Your limited by guarantee company will qualify as small if it satisfied at least two of the following conditions prior to becoming dormant:
- a turnover of £10.2 million or less
- £5.1 million or less on its balance sheet
- 50 employees or less
In addition to sending dormant accounts to Companies House and being exempt from audit, a small company can:
- choose whether or not to send a copy of the profit and loss statement and director’s report to Companies House
- send abridged accounts (rather than full accounts) to Companies House
Audit exemption statements
If your dormant company is exempt from audit, the following statements will appear above the director’s name in the dormant accounts:
- For the year ending (dd/mm/yyyy), the company was entitled to exemption from audit under section 480 of the Companies Act 2006 relating to dormant companies
- The members have not required the company to obtain an audit of its accounts for the year in question in accordance with section 476
- The directors acknowledge their responsibilities for complying with the requirements of the Act with respect to accounting records and the preparation of accounts
If the company also qualifies as small, the following statement will show on the balance sheet:
“These accounts have been prepared in accordance with the provisions applicable to companies subject to the small companies regime.”
Dormant companies and HMRC
Normally, dormant companies do not have to submit accounts to HMRC. The reason is that dormant companies are not liable to Corporation Tax and do not file Company Tax Returns with HMRC.
However, if a company becomes dormant part-way through its financial year, or has any significant transactions that forfeit its dormant status, the director(s) must prepare a Company Tax Return and full annual accounts for HMRC.
Do I still need to file a confirmation statement?
Regardless of whether your company is dormant from incorporation, or stops trading after a period of activity, you must continue to prepare a confirmation statement for Companies House each year.
Additionally, you must:
- keep the company’s statutory registers up to date
- make these registers available for inspection at the registered office or SAIL address
- report certain changes to Companies House – e.g. a change of company name, registered office address, guarantors’ details, information about people with significant control (PSCs)
Whilst your company may be dormant, you are still duty-bound as a director to ensure that all necessary details are kept up to date in your own statutory registers and the public register at Companies House.
If a dormant company starts trading
If a dormant company starts trading or forfeits its dormant status in some way, the director(s) will notify Companies House by submitting non-dormant accounts by the next filing deadline.
There is no need to tell Companies House prior to this date that the company has started doing business, and/or is no longer dormant for that financial year.

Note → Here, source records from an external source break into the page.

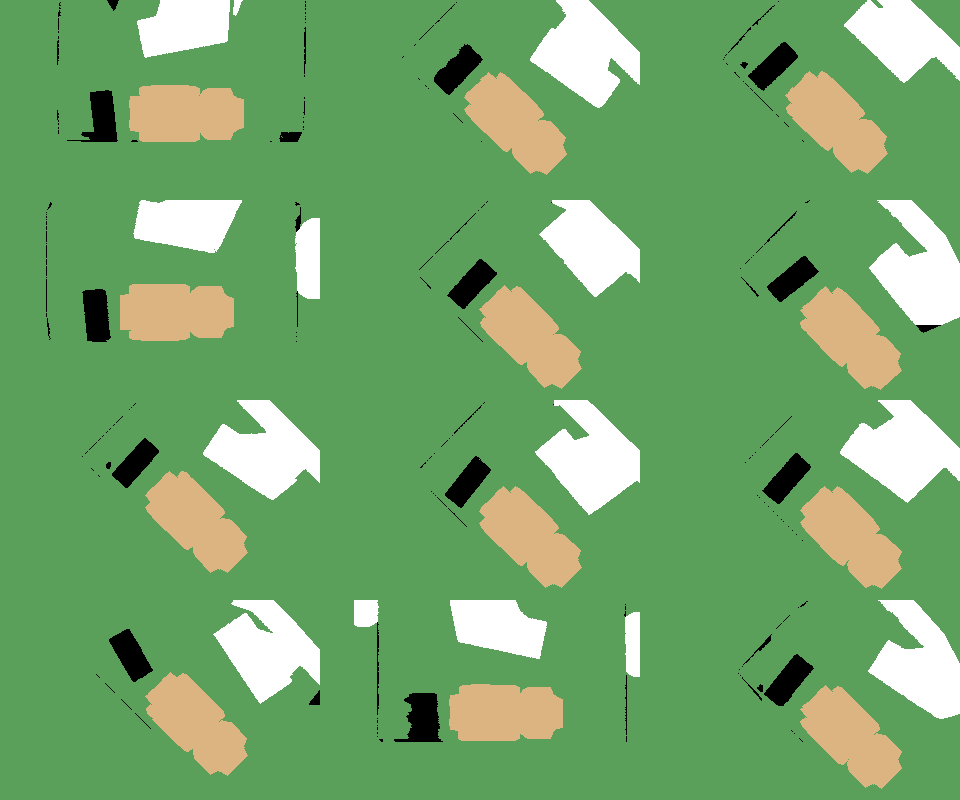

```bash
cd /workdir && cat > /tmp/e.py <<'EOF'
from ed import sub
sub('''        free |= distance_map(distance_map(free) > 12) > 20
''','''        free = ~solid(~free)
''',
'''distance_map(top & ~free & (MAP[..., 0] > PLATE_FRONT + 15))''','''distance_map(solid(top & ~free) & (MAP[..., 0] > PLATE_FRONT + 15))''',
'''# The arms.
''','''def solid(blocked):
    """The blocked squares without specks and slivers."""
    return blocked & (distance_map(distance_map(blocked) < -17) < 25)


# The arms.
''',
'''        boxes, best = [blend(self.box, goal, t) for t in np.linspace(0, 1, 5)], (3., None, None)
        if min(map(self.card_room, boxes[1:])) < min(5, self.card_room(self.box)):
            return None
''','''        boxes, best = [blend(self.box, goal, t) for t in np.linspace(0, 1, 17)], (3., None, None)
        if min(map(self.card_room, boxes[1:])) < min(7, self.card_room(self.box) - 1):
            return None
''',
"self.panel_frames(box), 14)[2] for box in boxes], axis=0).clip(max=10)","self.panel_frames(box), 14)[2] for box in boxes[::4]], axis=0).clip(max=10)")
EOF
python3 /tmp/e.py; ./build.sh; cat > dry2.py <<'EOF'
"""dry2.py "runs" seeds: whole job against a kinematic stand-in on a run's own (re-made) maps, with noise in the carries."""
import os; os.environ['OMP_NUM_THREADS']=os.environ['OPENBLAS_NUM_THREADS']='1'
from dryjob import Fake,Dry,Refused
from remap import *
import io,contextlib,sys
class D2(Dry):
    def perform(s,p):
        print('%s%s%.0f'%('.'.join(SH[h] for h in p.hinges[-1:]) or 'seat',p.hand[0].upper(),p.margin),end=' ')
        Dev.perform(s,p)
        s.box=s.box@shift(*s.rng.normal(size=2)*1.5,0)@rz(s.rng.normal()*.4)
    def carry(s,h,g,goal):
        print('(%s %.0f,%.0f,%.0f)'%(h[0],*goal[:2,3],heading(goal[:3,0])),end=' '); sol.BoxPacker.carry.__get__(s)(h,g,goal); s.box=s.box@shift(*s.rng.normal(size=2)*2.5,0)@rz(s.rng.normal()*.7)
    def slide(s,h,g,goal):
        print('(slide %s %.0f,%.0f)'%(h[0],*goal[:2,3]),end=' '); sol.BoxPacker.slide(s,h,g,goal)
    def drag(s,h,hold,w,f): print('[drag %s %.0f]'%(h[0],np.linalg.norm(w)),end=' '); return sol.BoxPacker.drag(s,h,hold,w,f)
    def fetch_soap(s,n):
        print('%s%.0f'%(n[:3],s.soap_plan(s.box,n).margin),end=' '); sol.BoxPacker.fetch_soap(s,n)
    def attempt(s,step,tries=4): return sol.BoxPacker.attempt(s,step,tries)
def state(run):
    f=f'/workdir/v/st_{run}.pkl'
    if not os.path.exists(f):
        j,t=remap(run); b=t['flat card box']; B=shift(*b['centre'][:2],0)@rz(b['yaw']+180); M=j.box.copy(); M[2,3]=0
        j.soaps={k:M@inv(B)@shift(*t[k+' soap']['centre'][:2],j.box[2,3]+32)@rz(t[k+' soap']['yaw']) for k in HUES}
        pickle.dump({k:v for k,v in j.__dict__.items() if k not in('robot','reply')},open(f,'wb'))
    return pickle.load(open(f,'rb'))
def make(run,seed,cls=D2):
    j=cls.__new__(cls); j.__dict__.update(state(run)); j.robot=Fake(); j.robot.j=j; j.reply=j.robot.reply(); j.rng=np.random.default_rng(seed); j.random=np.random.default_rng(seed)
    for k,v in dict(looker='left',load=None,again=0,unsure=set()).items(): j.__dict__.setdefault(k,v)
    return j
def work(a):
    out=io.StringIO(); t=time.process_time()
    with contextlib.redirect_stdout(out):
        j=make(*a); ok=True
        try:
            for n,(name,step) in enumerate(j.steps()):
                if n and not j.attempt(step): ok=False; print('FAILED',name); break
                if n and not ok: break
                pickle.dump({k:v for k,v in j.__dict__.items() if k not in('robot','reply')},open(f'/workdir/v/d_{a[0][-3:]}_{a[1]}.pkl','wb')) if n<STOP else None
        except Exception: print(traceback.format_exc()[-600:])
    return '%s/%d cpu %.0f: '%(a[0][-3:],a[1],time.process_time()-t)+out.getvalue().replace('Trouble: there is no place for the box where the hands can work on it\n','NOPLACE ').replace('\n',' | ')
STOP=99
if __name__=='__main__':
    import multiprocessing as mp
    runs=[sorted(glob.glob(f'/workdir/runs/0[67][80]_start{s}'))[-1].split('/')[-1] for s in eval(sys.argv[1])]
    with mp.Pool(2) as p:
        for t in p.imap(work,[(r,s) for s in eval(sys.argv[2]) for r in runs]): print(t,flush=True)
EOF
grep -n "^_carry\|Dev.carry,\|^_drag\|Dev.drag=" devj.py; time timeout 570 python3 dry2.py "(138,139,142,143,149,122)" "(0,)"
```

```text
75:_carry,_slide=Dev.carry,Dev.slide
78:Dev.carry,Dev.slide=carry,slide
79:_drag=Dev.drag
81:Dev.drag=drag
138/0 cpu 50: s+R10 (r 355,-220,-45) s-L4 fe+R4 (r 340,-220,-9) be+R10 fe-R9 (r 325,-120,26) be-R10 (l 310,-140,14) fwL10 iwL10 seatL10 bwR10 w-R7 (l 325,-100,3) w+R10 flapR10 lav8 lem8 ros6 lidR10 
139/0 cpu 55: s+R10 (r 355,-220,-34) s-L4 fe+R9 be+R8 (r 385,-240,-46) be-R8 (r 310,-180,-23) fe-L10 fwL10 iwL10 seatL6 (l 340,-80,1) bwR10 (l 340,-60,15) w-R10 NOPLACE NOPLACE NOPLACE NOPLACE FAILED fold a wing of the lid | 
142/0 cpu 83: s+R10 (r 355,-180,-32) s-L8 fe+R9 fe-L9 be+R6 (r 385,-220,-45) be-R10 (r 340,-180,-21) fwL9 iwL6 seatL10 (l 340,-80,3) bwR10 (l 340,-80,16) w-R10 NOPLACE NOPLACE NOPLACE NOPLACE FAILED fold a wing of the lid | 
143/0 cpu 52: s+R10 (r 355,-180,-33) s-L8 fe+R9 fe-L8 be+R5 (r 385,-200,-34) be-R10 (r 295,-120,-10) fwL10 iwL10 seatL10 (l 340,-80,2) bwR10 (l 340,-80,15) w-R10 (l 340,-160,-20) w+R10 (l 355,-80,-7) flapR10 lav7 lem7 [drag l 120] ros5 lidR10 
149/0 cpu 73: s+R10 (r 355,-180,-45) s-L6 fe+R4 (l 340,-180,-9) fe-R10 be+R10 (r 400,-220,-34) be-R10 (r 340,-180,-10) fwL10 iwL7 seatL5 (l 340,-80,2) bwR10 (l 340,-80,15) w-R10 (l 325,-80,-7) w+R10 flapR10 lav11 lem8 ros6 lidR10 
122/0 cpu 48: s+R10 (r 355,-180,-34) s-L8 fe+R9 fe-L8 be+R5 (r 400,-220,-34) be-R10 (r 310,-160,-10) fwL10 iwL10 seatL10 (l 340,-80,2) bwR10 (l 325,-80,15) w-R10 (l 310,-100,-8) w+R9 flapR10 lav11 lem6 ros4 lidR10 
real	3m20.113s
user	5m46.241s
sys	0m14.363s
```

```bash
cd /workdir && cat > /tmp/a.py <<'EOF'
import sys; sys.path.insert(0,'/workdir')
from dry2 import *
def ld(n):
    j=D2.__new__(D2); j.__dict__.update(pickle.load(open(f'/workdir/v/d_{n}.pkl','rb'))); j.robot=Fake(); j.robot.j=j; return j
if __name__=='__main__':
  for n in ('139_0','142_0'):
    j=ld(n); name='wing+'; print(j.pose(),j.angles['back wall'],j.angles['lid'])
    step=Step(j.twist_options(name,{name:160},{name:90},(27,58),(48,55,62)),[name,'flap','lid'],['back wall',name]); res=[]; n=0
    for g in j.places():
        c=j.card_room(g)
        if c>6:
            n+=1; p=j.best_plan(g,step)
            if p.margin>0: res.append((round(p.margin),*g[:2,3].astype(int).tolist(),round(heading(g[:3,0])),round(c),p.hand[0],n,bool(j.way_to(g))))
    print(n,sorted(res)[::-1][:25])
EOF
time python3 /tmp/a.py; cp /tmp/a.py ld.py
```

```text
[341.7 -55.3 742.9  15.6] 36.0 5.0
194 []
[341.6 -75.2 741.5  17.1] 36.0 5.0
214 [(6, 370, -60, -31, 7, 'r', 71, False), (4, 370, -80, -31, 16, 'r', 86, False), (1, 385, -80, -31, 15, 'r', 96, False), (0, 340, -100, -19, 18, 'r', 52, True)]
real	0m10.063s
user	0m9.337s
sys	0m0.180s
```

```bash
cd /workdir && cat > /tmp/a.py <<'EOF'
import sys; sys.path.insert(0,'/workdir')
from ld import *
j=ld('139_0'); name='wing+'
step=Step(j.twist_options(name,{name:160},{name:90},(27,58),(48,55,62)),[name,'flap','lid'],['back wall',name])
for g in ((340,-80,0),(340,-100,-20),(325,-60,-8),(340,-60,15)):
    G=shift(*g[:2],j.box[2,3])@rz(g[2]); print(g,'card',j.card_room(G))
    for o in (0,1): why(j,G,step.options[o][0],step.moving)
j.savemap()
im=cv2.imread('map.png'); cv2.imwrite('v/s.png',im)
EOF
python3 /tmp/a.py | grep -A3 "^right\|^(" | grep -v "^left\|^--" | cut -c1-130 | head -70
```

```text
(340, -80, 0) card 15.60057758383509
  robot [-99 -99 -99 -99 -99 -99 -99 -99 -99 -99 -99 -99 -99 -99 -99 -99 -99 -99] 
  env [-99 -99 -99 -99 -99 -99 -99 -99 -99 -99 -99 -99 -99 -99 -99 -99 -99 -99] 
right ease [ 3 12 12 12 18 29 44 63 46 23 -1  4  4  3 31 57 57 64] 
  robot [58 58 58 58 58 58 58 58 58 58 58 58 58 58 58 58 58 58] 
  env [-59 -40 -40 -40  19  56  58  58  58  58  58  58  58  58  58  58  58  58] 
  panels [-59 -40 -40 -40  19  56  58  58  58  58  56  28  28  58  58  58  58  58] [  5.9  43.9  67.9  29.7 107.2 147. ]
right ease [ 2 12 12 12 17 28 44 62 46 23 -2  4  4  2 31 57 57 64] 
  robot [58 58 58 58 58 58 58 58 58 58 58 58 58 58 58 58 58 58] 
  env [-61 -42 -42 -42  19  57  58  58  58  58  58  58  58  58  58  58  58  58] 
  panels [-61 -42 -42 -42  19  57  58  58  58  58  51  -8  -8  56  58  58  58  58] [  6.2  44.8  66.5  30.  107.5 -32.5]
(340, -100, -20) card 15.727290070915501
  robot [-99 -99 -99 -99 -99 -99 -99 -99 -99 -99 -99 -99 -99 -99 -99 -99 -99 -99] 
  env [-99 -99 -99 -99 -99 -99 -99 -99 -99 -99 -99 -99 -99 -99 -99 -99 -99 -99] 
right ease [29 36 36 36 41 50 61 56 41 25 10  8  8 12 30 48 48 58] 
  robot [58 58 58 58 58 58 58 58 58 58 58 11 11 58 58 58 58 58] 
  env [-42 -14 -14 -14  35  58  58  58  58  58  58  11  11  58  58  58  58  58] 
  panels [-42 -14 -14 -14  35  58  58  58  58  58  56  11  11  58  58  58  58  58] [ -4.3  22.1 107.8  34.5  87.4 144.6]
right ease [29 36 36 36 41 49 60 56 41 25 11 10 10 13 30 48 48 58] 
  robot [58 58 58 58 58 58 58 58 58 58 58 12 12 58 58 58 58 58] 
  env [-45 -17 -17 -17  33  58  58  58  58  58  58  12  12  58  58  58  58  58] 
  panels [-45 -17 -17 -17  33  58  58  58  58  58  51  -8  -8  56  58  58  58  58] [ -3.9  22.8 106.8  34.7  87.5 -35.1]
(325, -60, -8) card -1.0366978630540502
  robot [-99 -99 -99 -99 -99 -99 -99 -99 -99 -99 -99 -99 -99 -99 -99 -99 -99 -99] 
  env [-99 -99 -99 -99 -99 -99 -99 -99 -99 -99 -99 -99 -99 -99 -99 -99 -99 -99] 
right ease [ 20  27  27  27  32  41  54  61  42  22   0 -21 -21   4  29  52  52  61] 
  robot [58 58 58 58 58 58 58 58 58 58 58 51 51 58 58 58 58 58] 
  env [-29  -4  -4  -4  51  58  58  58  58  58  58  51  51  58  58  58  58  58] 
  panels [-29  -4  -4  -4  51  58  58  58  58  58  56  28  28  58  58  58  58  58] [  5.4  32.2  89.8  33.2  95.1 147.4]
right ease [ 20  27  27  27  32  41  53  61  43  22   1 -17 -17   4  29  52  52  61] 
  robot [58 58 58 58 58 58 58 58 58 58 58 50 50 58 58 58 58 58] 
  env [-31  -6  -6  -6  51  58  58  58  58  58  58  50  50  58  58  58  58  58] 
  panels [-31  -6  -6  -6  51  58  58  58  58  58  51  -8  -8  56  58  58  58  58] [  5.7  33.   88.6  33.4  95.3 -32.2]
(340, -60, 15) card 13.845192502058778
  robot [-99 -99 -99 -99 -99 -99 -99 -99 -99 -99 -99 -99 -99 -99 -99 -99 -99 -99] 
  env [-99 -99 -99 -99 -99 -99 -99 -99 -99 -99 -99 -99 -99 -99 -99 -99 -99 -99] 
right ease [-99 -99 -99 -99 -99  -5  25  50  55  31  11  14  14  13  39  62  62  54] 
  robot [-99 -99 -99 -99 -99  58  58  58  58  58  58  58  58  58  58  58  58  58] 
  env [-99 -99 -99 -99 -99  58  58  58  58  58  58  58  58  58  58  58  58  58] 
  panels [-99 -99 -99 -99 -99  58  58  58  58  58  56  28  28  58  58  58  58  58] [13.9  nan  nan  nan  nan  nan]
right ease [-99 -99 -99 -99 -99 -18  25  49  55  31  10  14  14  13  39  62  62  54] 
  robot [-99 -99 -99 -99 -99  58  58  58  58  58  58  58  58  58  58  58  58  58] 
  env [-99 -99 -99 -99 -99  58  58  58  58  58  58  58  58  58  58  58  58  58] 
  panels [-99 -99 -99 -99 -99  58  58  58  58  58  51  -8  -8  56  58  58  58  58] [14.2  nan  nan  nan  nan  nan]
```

Within three months of starting to trade, the company must also register for Corporation Tax. After the end of the Corporation Tax accounting period, the company will be required to prepare a Company Tax Return and full annual accounts for HMRC.
Depending on the company’s turnover or activities, VAT registration may also be necessary. Some businesses choose to register for VAT voluntarily, even if their turnover is below the registration threshold (currently £85,000 for the 2023/24 tax year).
If you decide to close a dormant company
If you no longer need your dormant company limited by guarantee, you can apply to Companies House to have it struck off the register and dissolved. Upon doing so, the company will cease to exist.